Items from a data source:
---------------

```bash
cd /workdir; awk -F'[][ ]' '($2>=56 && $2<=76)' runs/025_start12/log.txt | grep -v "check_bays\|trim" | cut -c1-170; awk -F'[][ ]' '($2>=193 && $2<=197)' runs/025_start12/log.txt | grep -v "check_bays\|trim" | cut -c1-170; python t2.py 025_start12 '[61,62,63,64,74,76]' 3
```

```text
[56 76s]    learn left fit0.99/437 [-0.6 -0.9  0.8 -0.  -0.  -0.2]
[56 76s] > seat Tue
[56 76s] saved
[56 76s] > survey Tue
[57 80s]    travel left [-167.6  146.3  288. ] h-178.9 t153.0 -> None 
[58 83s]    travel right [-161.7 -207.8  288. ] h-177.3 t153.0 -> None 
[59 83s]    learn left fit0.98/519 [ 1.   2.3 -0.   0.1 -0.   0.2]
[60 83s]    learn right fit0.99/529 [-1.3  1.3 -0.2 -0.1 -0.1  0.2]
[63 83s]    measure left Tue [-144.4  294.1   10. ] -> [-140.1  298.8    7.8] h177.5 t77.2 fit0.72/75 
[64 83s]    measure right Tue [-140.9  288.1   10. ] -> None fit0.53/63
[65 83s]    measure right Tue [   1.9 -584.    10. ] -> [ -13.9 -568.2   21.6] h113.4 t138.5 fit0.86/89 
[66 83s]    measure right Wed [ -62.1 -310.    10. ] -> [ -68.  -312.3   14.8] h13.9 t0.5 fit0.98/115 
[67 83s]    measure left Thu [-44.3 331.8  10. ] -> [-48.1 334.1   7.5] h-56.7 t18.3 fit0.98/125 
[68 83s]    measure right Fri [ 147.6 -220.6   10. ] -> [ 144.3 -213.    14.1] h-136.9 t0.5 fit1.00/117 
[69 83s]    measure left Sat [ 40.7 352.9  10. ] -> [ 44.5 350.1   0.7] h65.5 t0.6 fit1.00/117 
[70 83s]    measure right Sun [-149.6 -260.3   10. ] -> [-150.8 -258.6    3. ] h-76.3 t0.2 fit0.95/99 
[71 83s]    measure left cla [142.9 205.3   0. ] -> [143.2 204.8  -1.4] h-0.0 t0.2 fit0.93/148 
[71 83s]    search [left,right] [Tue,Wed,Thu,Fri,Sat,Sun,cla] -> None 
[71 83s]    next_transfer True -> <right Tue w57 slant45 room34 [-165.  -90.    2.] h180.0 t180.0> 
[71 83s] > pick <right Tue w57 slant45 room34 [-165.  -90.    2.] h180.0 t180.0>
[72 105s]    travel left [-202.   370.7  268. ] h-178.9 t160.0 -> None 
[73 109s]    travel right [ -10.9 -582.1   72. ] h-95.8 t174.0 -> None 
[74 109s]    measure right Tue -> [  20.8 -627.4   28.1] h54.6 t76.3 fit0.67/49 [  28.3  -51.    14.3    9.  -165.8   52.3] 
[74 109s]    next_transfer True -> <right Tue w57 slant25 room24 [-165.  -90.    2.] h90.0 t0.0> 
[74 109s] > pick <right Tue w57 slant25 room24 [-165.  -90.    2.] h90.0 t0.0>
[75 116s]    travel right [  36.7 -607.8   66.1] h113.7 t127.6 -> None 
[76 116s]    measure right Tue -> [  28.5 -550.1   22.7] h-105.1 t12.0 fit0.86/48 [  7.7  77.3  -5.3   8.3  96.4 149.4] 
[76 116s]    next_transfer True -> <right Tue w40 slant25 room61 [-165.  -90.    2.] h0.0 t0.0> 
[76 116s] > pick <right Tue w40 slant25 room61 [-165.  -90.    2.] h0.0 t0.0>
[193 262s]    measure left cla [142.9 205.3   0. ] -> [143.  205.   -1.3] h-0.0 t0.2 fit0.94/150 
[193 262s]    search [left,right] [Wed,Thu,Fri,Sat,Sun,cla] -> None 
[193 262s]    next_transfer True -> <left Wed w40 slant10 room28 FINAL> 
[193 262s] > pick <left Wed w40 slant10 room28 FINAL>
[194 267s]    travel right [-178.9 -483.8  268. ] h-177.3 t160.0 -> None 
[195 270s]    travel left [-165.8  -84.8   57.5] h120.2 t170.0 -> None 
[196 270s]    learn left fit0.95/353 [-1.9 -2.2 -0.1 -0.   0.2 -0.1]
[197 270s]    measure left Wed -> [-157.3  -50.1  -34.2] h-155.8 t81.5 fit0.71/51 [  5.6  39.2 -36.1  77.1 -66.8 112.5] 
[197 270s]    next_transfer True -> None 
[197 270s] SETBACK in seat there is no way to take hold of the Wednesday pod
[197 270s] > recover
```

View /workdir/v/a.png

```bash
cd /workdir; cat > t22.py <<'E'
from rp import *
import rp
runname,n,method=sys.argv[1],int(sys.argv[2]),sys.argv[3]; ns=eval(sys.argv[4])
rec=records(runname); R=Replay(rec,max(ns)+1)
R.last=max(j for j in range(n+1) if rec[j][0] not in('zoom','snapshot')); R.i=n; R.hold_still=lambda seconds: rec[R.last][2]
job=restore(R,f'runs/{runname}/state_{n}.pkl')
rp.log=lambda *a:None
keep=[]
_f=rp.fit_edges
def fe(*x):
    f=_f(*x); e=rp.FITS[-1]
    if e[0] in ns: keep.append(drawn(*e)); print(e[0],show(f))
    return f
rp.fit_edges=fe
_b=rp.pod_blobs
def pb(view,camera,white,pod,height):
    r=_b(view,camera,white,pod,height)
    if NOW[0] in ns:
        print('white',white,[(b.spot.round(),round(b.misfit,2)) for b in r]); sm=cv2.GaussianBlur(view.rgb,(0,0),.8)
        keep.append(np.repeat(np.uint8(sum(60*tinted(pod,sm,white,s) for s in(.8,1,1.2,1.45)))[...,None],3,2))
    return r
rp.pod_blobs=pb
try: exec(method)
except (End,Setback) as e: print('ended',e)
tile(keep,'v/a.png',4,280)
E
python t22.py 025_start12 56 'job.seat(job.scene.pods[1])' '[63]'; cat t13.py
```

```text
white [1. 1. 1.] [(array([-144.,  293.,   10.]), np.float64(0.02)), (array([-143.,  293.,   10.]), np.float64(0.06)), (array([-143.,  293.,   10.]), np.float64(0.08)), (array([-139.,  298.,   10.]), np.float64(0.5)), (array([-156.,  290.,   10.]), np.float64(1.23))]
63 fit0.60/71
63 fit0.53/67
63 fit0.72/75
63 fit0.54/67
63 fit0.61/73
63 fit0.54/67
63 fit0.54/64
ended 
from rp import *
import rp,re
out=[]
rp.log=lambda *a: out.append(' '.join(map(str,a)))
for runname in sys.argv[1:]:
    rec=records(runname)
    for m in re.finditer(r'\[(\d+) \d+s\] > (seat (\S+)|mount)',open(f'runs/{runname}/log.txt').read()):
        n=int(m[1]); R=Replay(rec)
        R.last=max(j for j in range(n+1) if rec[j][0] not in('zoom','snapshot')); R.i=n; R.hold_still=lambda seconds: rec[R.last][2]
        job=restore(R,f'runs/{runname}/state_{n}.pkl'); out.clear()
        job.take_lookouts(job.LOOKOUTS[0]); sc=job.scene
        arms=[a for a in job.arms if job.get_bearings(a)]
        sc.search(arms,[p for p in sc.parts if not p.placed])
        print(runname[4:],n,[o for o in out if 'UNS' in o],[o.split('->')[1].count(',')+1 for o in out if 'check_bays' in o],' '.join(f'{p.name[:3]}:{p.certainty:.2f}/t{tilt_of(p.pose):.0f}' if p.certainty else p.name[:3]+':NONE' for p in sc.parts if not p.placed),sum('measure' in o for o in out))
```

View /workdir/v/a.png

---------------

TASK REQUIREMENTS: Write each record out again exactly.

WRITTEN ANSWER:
```bash
cd /workdir; awk -F'[][ ]' '($2>=56 && $2<=76)' runs/025_start12/log.txt | grep -v "check_bays\|trim" | cut -c1-170; awk -F'[][ ]' '($2>=193 && $2<=197)' runs/025_start12/log.txt | grep -v "check_bays\|trim" | cut -c1-170; python t2.py 025_start12 '[61,62,63,64,74,76]' 3
```

```text
[56 76s]    learn left fit0.99/437 [-0.6 -0.9  0.8 -0.  -0.  -0.2]
[56 76s] > seat Tue
[56 76s] saved
[56 76s] > survey Tue
[57 80s]    travel left [-167.6  146.3  288. ] h-178.9 t153.0 -> None 
[58 83s]    travel right [-161.7 -207.8  288. ] h-177.3 t153.0 -> None 
[59 83s]    learn left fit0.98/519 [ 1.   2.3 -0.   0.1 -0.   0.2]
[60 83s]    learn right fit0.99/529 [-1.3  1.3 -0.2 -0.1 -0.1  0.2]
[63 83s]    measure left Tue [-144.4  294.1   10. ] -> [-140.1  298.8    7.8] h177.5 t77.2 fit0.72/75 
[64 83s]    measure right Tue [-140.9  288.1   10. ] -> None fit0.53/63
[65 83s]    measure right Tue [   1.9 -584.    10. ] -> [ -13.9 -568.2   21.6] h113.4 t138.5 fit0.86/89 
[66 83s]    measure right Wed [ -62.1 -310.    10. ] -> [ -68.  -312.3   14.8] h13.9 t0.5 fit0.98/115 
[67 83s]    measure left Thu [-44.3 331.8  10. ] -> [-48.1 334.1   7.5] h-56.7 t18.3 fit0.98/125 
[68 83s]    measure right Fri [ 147.6 -220.6   10. ] -> [ 144.3 -213.    14.1] h-136.9 t0.5 fit1.00/117 
[69 83s]    measure left Sat [ 40.7 352.9  10. ] -> [ 44.5 350.1   0.7] h65.5 t0.6 fit1.00/117 
[70 83s]    measure right Sun [-149.6 -260.3   10. ] -> [-150.8 -258.6    3. ] h-76.3 t0.2 fit0.95/99 
[71 83s]    measure left cla [142.9 205.3   0. ] -> [143.2 204.8  -1.4] h-0.0 t0.2 fit0.93/148 
[71 83s]    search [left,right] [Tue,Wed,Thu,Fri,Sat,Sun,cla] -> None 
[71 83s]    next_transfer True -> <right Tue w57 slant45 room34 [-165.  -90.    2.] h180.0 t180.0> 
[71 83s] > pick <right Tue w57 slant45 room34 [-165.  -90.    2.] h180.0 t180.0>
[72 105s]    travel left [-202.   370.7  268. ] h-178.9 t160.0 -> None 
[73 109s]    travel right [ -10.9 -582.1   72. ] h-95.8 t174.0 -> None 
[74 109s]    measure right Tue -> [  20.8 -627.4   28.1] h54.6 t76.3 fit0.67/49 [  28.3  -51.    14.3    9.  -165.8   52.3] 
[74 109s]    next_transfer True -> <right Tue w57 slant25 room24 [-165.  -90.    2.] h90.0 t0.0> 
[74 109s] > pick <right Tue w57 slant25 room24 [-165.  -90.    2.] h90.0 t0.0>
[75 116s]    travel right [  36.7 -607.8   66.1] h113.7 t127.6 -> None 
[76 116s]    measure right Tue -> [  28.5 -550.1   22.7] h-105.1 t12.0 fit0.86/48 [  7.7  77.3  -5.3   8.3  96.4 149.4] 
[76 116s]    next_transfer True -> <right Tue w40 slant25 room61 [-165.  -90.    2.] h0.0 t0.0> 
[76 116s] > pick <right Tue w40 slant25 room61 [-165.  -90.    2.] h0.0 t0.0>
[193 262s]    measure left cla [142.9 205.3   0. ] -> [143.  205.   -1.3] h-0.0 t0.2 fit0.94/150 
[193 262s]    search [left,right] [Wed,Thu,Fri,Sat,Sun,cla] -> None 
[193 262s]    next_transfer True -> <left Wed w40 slant10 room28 FINAL> 
[193 262s] > pick <left Wed w40 slant10 room28 FINAL>
[194 267s]    travel right [-178.9 -483.8  268. ] h-177.3 t160.0 -> None 
[195 270s]    travel left [-165.8  -84.8   57.5] h120.2 t170.0 -> None 
[196 270s]    learn left fit0.95/353 [-1.9 -2.2 -0.1 -0.   0.2 -0.1]
[197 270s]    measure left Wed -> [-157.3  -50.1  -34.2] h-155.8 t81.5 fit0.71/51 [  5.6  39.2 -36.1  77.1 -66.8 112.5] 
[197 270s]    next_transfer True -> None 
[197 270s] SETBACK in seat there is no way to take hold of the Wednesday pod
[197 270s] > recover
```

View /workdir/v/a.png

```bash
cd /workdir; cat > t22.py <<'E'
from rp import *
import rp
runname,n,method=sys.argv[1],int(sys.argv[2]),sys.argv[3]; ns=eval(sys.argv[4])
rec=records(runname); R=Replay(rec,max(ns)+1)
R.last=max(j for j in range(n+1) if rec[j][0] not in('zoom','snapshot')); R.i=n; R.hold_still=lambda seconds: rec[R.last][2]
job=restore(R,f'runs/{runname}/state_{n}.pkl')
rp.log=lambda *a:None
keep=[]
_f=rp.fit_edges
def fe(*x):
    f=_f(*x); e=rp.FITS[-1]
    if e[0] in ns: keep.append(drawn(*e)); print(e[0],show(f))
    return f
rp.fit_edges=fe
_b=rp.pod_blobs
def pb(view,camera,white,pod,height):
    r=_b(view,camera,white,pod,height)
    if NOW[0] in ns:
        print('white',white,[(b.spot.round(),round(b.misfit,2)) for b in r]); sm=cv2.GaussianBlur(view.rgb,(0,0),.8)
        keep.append(np.repeat(np.uint8(sum(60*tinted(pod,sm,white,s) for s in(.8,1,1.2,1.45)))[...,None],3,2))
    return r
rp.pod_blobs=pb
try: exec(method)
except (End,Setback) as e: print('ended',e)
tile(keep,'v/a.png',4,280)
E
python t22.py 025_start12 56 'job.seat(job.scene.pods[1])' '[63]'; cat t13.py
```

```text
white [1. 1. 1.] [(array([-144.,  293.,   10.]), np.float64(0.02)), (array([-143.,  293.,   10.]), np.float64(0.06)), (array([-143.,  293.,   10.]), np.float64(0.08)), (array([-139.,  298.,   10.]), np.float64(0.5)), (array([-156.,  290.,   10.]), np.float64(1.23))]
63 fit0.60/71
63 fit0.53/67
63 fit0.72/75
63 fit0.54/67
63 fit0.61/73
63 fit0.54/67
63 fit0.54/64
ended 
from rp import *
import rp,re
out=[]
rp.log=lambda *a: out.append(' '.join(map(str,a)))
for runname in sys.argv[1:]:
    rec=records(runname)
    for m in re.finditer(r'\[(\d+) \d+s\] > (seat (\S+)|mount)',open(f'runs/{runname}/log.txt').read()):
        n=int(m[1]); R=Replay(rec)
        R.last=max(j for j in range(n+1) if rec[j][0] not in('zoom','snapshot')); R.i=n; R.hold_still=lambda seconds: rec[R.last][2]
        job=restore(R,f'runs/{runname}/state_{n}.pkl'); out.clear()
        job.take_lookouts(job.LOOKOUTS[0]); sc=job.scene
        arms=[a for a in job.arms if job.get_bearings(a)]
        sc.search(arms,[p for p in sc.parts if not p.placed])
        print(runname[4:],n,[o for o in out if 'UNS' in o],[o.split('->')[1].count(',')+1 for o in out if 'check_bays' in o],' '.join(f'{p.name[:3]}:{p.certainty:.2f}/t{tilt_of(p.pose):.0f}' if p.certainty else p.name[:3]+':NONE' for p in sc.parts if not p.placed),sum('measure' in o for o in out))
```

View /workdir/v/a.png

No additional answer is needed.